= Debarment =

Legal state of being excluded from certain rights or privileges

Debarment is the state of being excluded from enjoying certain possessions, rights, privileges, or practices and the act of prevention by legal means. For example, companies can be debarred from contracts due to allegations of fraud, mismanagement, and similar improprieties. Firms, individuals, and non-governmental organizations can be debarred.

In cross-debarment, organizations and agencies agree to mutually exclude others based on debarment by affiliates.

== Generic Drug Enforcement Act ==
The Generic Drug Enforcement Act of 1992 authorized the United States Food and Drug Administration to debar individuals and companies convicted of felonies that corrupt drug regulation from being involved in the development and approval of generic drugs. As of April 2009, the FDA has debarred 73 persons, an average of less than five per year, of which all but 9 were permanently debarred. The FDA debarred a corporate entity for the first time on March 1, 2018.

=== Constitutional issues ===
In the earliest debarment cases, following the passage of the laws permitting the imposition of this penalty, the penalty was imposed on persons who had committed the offending acts had done so before the passage of those laws.

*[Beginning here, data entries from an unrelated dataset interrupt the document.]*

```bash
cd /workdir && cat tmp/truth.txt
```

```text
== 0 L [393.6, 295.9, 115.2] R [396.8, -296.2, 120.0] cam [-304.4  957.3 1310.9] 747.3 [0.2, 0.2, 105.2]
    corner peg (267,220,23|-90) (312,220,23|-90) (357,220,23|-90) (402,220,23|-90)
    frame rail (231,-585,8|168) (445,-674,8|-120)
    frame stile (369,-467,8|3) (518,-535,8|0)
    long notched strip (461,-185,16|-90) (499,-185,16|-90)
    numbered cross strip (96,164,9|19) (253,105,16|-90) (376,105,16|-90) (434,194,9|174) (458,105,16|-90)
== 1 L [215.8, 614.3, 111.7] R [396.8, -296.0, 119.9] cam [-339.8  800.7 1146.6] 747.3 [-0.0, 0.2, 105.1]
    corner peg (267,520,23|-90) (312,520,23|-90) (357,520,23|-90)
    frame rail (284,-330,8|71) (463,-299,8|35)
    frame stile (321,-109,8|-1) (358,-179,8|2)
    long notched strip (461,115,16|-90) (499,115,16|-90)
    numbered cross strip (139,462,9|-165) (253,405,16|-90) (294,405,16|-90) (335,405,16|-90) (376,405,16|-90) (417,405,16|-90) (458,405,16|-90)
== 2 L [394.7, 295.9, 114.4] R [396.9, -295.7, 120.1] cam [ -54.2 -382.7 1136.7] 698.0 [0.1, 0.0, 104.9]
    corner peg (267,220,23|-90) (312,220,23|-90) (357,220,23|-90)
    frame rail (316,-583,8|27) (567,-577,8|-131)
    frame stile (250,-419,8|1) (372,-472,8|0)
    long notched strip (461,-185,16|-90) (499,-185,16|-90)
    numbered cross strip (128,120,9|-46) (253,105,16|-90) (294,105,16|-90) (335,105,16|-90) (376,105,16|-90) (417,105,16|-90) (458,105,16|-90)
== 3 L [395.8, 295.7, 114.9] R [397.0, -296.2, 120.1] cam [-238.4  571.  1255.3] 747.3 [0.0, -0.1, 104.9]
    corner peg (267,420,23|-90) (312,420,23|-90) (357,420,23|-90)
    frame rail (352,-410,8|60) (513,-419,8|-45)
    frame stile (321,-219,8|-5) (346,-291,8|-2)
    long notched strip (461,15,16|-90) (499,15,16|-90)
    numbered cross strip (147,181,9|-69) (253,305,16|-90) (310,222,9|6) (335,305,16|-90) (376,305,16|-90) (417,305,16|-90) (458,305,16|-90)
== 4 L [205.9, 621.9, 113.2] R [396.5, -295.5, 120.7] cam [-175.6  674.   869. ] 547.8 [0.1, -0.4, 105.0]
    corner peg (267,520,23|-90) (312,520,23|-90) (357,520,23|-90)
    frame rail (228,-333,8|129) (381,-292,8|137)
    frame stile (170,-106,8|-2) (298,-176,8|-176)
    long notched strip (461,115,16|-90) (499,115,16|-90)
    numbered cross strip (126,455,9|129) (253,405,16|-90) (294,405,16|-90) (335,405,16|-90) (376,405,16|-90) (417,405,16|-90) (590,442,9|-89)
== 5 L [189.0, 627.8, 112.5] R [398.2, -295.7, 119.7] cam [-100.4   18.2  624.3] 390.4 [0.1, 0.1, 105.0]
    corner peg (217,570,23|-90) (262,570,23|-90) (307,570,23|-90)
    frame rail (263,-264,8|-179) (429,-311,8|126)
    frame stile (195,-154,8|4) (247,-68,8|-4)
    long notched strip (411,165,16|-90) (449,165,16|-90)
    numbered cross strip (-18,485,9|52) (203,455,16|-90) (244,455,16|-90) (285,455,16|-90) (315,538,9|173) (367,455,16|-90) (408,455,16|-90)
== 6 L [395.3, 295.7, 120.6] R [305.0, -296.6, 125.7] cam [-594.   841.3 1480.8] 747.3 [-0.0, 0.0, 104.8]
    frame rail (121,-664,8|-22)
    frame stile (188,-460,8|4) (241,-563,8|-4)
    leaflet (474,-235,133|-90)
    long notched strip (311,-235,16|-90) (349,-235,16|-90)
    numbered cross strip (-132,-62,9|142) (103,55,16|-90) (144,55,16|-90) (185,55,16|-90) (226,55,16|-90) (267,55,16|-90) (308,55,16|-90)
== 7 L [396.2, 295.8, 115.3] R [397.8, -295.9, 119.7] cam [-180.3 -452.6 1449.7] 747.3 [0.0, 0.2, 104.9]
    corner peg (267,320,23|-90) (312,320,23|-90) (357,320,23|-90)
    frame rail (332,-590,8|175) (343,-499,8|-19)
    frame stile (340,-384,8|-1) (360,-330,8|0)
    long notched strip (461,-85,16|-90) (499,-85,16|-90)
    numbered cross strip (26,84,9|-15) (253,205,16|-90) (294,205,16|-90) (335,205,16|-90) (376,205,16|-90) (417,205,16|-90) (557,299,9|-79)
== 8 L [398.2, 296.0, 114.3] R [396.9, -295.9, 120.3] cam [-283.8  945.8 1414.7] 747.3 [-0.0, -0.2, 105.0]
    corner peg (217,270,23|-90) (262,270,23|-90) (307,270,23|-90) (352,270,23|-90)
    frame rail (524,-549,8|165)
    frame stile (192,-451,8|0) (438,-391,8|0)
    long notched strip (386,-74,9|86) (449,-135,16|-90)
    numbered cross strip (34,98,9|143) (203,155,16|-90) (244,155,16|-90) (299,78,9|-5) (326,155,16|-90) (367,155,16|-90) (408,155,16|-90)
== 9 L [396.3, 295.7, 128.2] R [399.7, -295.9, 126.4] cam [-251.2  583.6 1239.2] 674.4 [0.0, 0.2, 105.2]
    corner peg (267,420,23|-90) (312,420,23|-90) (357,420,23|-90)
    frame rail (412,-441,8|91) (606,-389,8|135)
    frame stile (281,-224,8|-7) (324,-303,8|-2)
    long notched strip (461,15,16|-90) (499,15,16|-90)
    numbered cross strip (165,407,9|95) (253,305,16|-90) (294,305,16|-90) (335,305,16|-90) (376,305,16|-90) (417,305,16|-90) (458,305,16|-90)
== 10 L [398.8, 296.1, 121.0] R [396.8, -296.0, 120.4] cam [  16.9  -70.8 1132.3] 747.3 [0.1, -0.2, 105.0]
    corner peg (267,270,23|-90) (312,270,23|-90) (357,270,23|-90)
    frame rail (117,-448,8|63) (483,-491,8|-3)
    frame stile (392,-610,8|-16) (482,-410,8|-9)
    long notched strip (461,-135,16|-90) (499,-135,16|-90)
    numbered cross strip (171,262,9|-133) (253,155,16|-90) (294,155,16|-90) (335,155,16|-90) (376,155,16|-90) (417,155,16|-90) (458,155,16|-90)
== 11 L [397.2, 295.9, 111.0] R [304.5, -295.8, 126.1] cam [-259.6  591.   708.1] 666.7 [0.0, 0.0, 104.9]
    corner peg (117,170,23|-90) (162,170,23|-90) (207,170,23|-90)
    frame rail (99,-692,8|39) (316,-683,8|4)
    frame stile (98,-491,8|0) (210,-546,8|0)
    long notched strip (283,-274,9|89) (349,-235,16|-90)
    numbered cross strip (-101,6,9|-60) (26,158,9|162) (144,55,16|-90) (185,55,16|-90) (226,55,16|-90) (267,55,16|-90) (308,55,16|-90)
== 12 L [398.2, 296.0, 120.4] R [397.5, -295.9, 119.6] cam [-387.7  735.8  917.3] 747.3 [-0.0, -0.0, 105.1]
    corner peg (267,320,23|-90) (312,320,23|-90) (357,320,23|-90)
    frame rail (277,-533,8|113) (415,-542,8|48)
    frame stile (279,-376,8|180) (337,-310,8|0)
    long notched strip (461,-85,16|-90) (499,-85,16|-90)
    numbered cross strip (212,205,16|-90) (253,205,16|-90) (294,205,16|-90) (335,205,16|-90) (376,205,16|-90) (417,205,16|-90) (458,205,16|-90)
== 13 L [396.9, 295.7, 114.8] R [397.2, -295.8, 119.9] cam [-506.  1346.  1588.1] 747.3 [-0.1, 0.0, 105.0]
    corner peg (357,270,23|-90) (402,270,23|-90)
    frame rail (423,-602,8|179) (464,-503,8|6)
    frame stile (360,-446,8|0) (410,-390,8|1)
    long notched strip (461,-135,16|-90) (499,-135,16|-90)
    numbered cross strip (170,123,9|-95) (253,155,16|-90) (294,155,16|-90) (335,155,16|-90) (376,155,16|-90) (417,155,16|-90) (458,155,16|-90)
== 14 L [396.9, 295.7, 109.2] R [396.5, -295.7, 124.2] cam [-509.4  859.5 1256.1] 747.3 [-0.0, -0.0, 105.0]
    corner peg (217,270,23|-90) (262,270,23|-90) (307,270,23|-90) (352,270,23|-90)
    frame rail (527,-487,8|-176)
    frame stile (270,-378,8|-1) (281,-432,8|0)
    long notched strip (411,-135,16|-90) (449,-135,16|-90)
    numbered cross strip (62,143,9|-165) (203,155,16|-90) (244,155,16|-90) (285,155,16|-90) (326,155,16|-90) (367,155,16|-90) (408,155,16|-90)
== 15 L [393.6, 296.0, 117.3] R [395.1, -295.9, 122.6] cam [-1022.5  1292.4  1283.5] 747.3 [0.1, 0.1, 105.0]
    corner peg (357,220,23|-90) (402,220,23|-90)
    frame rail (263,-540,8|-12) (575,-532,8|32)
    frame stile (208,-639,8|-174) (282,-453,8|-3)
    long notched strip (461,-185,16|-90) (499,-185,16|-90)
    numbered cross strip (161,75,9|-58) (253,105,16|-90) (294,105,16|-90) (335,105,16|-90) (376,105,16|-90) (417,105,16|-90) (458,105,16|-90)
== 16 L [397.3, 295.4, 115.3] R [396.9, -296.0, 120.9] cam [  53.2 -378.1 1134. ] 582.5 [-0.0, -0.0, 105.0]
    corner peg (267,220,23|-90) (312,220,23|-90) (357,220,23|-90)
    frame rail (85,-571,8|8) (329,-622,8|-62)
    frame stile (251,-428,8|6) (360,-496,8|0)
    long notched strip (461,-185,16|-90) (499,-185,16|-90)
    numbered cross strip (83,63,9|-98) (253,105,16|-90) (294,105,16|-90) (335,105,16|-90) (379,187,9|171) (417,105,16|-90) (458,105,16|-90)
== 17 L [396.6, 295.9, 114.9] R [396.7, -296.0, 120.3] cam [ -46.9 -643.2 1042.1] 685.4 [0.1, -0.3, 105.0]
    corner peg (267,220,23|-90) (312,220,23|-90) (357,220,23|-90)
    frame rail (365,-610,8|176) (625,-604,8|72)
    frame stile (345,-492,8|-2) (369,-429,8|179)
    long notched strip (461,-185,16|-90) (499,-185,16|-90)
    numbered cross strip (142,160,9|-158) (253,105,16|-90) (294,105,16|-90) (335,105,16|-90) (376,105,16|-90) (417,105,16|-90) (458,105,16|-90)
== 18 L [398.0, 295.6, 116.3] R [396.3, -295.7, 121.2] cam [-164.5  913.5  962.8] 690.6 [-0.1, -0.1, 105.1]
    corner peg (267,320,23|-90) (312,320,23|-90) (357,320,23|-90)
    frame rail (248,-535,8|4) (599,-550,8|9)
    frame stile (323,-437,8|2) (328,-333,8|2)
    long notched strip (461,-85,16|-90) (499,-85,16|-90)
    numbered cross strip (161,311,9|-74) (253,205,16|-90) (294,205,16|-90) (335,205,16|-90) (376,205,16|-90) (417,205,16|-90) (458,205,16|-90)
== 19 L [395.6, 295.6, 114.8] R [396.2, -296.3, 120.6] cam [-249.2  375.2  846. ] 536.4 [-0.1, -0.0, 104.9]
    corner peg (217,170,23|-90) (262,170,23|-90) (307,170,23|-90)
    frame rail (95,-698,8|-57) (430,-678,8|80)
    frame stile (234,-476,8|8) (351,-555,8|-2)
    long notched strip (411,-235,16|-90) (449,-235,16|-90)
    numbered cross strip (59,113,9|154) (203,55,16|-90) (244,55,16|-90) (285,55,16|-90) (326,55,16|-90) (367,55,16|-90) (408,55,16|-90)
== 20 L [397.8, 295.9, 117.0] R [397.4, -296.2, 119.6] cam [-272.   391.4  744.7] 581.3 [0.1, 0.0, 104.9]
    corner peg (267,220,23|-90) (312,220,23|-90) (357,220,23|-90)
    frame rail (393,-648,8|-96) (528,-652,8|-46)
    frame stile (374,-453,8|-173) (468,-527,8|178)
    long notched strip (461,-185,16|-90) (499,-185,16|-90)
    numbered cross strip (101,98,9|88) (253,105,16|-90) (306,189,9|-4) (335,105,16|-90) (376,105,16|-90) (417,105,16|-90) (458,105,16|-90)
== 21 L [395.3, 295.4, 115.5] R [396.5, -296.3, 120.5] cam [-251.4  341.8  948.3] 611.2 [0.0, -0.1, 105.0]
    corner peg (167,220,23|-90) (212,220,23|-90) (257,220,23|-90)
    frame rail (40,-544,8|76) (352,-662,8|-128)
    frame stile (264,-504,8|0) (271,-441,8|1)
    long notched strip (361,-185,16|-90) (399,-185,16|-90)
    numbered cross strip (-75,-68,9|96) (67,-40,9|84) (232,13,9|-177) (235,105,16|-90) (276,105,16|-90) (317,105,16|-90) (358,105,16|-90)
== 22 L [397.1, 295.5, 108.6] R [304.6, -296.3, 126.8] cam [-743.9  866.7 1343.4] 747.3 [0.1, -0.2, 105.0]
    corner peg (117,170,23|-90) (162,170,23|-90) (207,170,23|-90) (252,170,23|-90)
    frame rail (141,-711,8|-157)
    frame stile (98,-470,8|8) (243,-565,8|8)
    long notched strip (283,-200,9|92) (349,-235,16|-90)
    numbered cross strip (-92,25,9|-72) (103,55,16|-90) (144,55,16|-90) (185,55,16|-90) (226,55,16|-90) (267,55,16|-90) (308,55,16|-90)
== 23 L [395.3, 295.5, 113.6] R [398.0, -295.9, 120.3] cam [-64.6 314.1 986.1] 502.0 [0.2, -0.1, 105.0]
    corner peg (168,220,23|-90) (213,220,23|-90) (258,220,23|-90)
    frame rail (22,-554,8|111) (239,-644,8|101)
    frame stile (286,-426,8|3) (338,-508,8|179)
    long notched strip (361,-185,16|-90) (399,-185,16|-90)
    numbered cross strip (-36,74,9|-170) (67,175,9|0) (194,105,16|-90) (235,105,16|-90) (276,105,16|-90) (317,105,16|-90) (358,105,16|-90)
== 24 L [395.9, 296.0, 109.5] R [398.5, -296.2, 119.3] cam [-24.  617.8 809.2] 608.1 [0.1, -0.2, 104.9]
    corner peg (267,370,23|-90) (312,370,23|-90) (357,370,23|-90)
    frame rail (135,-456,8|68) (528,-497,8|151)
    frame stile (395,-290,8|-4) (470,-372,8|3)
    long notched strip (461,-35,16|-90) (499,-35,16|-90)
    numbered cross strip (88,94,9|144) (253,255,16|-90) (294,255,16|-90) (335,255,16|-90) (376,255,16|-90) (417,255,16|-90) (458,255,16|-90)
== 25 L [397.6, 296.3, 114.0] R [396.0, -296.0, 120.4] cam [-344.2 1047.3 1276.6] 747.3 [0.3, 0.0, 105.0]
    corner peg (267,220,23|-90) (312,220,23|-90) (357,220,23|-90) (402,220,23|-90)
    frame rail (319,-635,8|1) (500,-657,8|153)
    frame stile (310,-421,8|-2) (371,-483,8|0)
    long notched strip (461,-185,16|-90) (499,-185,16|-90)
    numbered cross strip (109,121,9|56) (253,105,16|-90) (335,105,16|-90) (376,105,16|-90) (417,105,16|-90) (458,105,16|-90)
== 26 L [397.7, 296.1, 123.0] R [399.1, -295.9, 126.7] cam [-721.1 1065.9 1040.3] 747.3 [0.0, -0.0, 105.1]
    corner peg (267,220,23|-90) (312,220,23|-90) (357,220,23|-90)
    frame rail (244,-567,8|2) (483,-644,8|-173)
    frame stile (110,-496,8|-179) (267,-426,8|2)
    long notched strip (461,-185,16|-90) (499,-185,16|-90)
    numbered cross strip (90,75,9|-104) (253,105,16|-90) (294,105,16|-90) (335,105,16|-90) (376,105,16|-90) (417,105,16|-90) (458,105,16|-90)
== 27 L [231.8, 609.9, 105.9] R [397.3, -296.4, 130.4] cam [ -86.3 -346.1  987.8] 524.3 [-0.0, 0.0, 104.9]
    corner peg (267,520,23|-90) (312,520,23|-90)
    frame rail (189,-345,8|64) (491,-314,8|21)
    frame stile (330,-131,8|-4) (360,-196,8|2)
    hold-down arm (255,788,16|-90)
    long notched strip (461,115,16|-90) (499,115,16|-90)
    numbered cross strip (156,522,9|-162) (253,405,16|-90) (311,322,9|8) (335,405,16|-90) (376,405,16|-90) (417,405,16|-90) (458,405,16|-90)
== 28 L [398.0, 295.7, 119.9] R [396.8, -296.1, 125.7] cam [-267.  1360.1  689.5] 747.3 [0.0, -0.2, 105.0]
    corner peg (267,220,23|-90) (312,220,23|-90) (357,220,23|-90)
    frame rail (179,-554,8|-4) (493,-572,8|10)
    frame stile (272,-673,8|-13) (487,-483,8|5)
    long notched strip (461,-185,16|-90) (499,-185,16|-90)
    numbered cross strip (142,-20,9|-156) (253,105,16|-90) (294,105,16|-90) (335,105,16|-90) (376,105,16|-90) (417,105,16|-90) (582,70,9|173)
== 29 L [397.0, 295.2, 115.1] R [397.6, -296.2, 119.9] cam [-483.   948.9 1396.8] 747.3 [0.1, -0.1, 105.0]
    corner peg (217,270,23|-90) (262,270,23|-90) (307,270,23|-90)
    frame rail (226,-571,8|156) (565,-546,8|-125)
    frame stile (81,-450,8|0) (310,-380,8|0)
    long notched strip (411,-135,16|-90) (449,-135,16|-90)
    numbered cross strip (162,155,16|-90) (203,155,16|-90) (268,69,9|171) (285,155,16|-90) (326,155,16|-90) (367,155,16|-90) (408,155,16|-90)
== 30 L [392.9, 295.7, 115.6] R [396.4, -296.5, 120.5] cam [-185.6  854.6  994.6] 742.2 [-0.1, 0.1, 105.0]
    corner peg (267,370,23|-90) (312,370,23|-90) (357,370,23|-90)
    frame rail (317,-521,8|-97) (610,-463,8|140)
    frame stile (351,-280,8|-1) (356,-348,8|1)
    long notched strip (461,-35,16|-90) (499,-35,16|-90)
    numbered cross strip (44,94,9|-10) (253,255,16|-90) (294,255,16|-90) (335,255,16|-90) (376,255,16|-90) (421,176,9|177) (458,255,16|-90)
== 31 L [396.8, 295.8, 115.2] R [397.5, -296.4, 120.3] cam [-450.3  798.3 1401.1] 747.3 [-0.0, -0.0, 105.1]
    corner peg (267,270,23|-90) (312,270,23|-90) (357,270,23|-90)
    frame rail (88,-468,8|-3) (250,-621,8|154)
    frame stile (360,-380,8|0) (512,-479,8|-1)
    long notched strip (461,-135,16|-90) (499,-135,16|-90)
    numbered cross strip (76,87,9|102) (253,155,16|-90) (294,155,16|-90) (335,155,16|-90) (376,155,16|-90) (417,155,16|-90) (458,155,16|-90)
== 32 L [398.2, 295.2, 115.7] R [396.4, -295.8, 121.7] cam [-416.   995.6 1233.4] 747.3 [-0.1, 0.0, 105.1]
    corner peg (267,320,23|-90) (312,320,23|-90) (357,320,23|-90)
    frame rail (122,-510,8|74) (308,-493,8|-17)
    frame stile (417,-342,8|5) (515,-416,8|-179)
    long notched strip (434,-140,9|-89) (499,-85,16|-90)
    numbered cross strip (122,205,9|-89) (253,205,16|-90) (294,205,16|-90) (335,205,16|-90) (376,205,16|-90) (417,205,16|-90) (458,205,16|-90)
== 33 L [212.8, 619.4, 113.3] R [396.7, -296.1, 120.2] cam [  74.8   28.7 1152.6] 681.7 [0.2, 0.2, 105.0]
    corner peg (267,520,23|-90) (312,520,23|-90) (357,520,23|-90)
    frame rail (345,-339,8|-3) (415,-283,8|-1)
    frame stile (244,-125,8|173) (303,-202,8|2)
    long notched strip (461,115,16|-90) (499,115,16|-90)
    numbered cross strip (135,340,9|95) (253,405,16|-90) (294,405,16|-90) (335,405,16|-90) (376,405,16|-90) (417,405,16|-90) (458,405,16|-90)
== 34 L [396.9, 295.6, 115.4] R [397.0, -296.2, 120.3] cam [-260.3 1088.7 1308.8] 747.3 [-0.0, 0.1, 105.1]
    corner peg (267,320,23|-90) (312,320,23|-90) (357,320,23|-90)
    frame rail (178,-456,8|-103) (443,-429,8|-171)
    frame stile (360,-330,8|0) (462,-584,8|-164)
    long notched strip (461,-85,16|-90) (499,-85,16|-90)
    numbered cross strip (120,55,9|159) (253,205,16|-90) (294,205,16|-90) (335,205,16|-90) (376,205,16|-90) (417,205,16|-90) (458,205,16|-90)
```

They therefore argued that the application of this penalty to them was an unconstitutional ex post facto application of the law. Another constitutional issue raised was double jeopardy, it being argued that persons who had been tried, convicted, and sentenced to a particular punishment by a court of law could not be further penalized for the same offense. The courts rejected these arguments based on the finding that debarment was not intended as a punishment but rather as a means of protecting the public from persons who had exhibited the capacity for engaging in such conduct.